Watercourse in Northamptonshire, England

Wootton Brook is a tributary of the River Nene which runs through Northamptonshire, England.

== Course ==
The brook has two sources, one rises at Salcey Lawn in the middle of Salcey Forest and flows northerly, the other rises at Yardley Chase and flows in a southerly direction, both converging in a marshy field southeast of Horton.

It then takes a westerly direction, passing under the B526 (Northampton – Newport Pagnell road, once the A50 trunk road), and takes a meandering course between Hackleton on its north bank and Piddington on its south bank, continuing through Preston Deanery. It runs on between Wootton (northbank) – the village that gives it its name – and Grange Park (southbank) passing under the Quinton Road and continuing on to pass under the A45, into Blackymoor.

Here it is used to provide man-made lakes for Collingtree golf course and balancing lakes to take the runoff from East Hunsbury.

It then passes under the Northampton – Euston railway line and the old Northampton – Towcester Road (long since bypassed by the A43 dual carriageway), at Ladybridge Park, which takes its name from the 19th-century name of the brook, Lady Brook, with the Counties Crematorium on its south bank.
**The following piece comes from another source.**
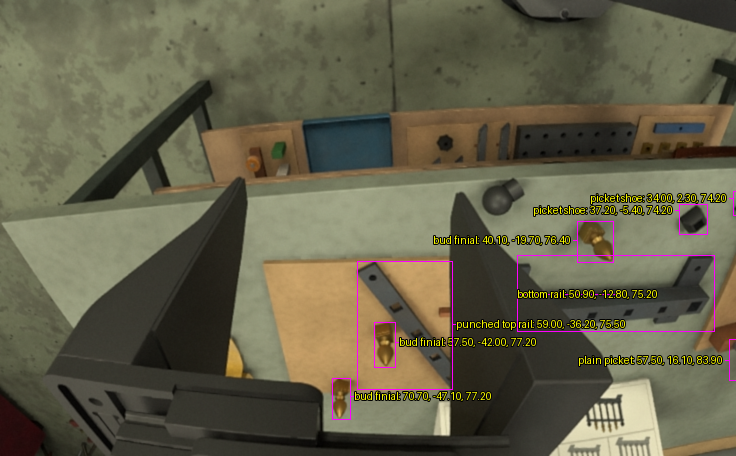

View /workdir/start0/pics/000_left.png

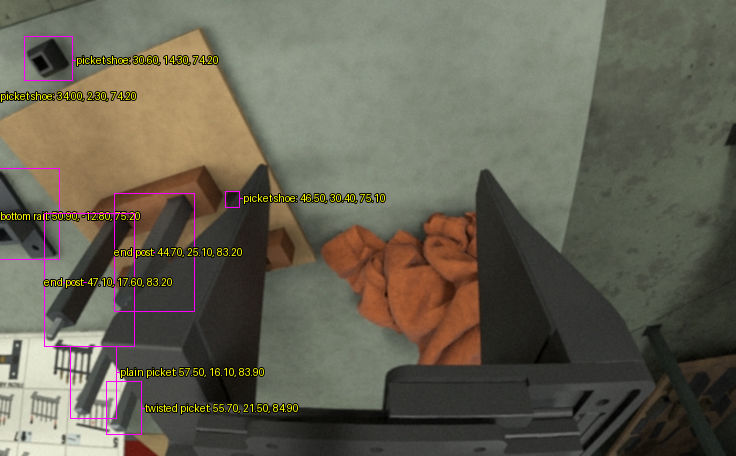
Passing now to the south of West Hunsbury, into Rothersthorpe Vale, through Ladybridge Park, another lake has been created at Shelfleys, the south bank of which is the old course of the brook, passing over a weir as it continues on its course to pass under the A4123 (M1 – M40 link road).

It then passes under the Northampton Arm of the Grand Union Canal, which is carried over it by an aqueduct. Turning now in a northerly direction it passes under a humpback bridge on the Northampton – Rothersthorpe Road, once the old drovers track known as the Banbury Lane. It then passes through Swan Valley and Pineham where there are further man-made balancing lakes for the industrial estates here. Turning easterly sweeping around the western end of Hunsbury Hill it enters the River Nene at Upton Mill.

From source at Horton to the Nene, the brook runs approximately 15 km.